Им еще дважды пришлось ехать в объезд. В первый раз из-за мебельного магазина, фасад которого сорвало взрывом; часть мебели все еще стояла на этажах, остальное горело, разлетевшись по всей улице, заваленной обломками. Второй раз путь им преградила парикмахерская, перед которой корчились в огне восковые бюсты, выброшенные взрывной волной на улицу.
Наконец, машина свернула на Либихштрассе. Нойбауер высунулся из окна. Дом! Его дом! Палисадник!

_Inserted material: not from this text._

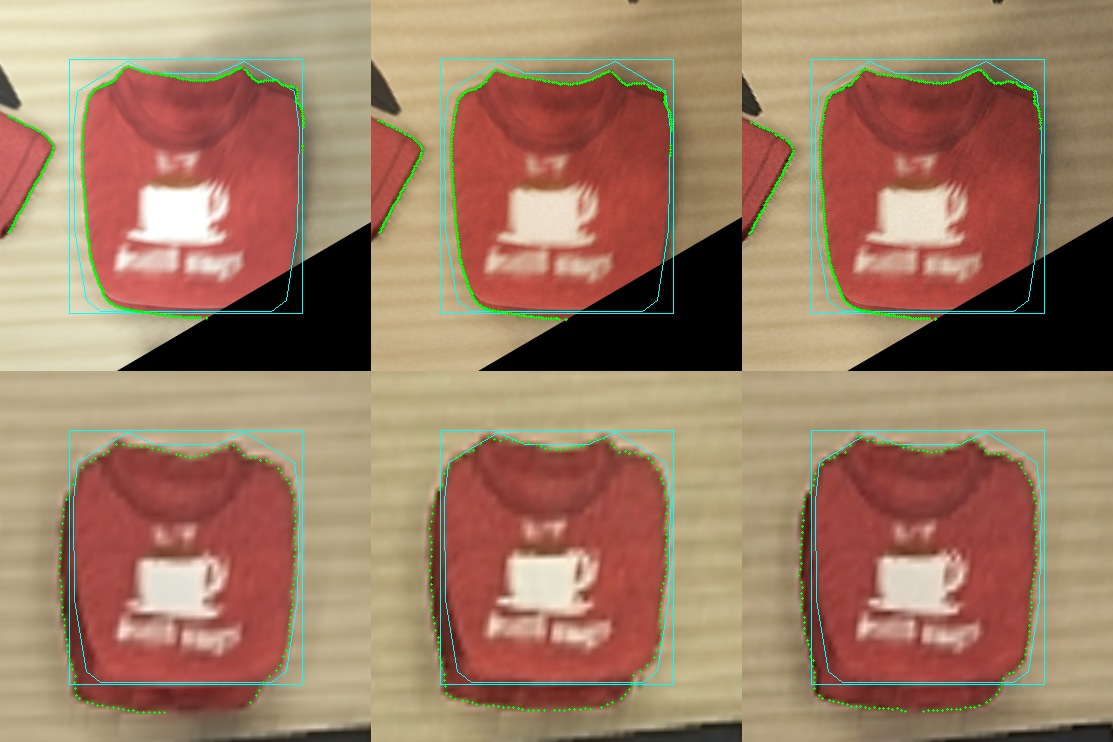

Терракотовый гном и красная фарфоровая такса на газоне. Целы и невредимы! Все стекла на месте! Спазмы в желудке прекратились. Он поднялся по ступенькам на крыльцо и открыл дверь. Повезло, подумал он. Дьявольски повезло! Впрочем, так и должно быть! Почему это именно у него должно было что-нибудь случиться?
Он повесил фуражку на оленьи рога в прихожей и прошел в гостиную.
— Сельма! Фрейя! Где вы?
Никто не отзывался. Нойбауер протопал к окну и распахнул его. В саду работали двое русских военнопленных. Они лишь мельком взглянули на него и принялись копать еще усерднее.
— Эй вы! Большевики!
Один из пленных опустил лопату.
— Где моя семья? — крикнул Нойбауер.
Тот ответил что-то по-русски.
— Оставь свой свинский язык! Отвечай по-немецки! Или мне спуститься вниз и научить тебя?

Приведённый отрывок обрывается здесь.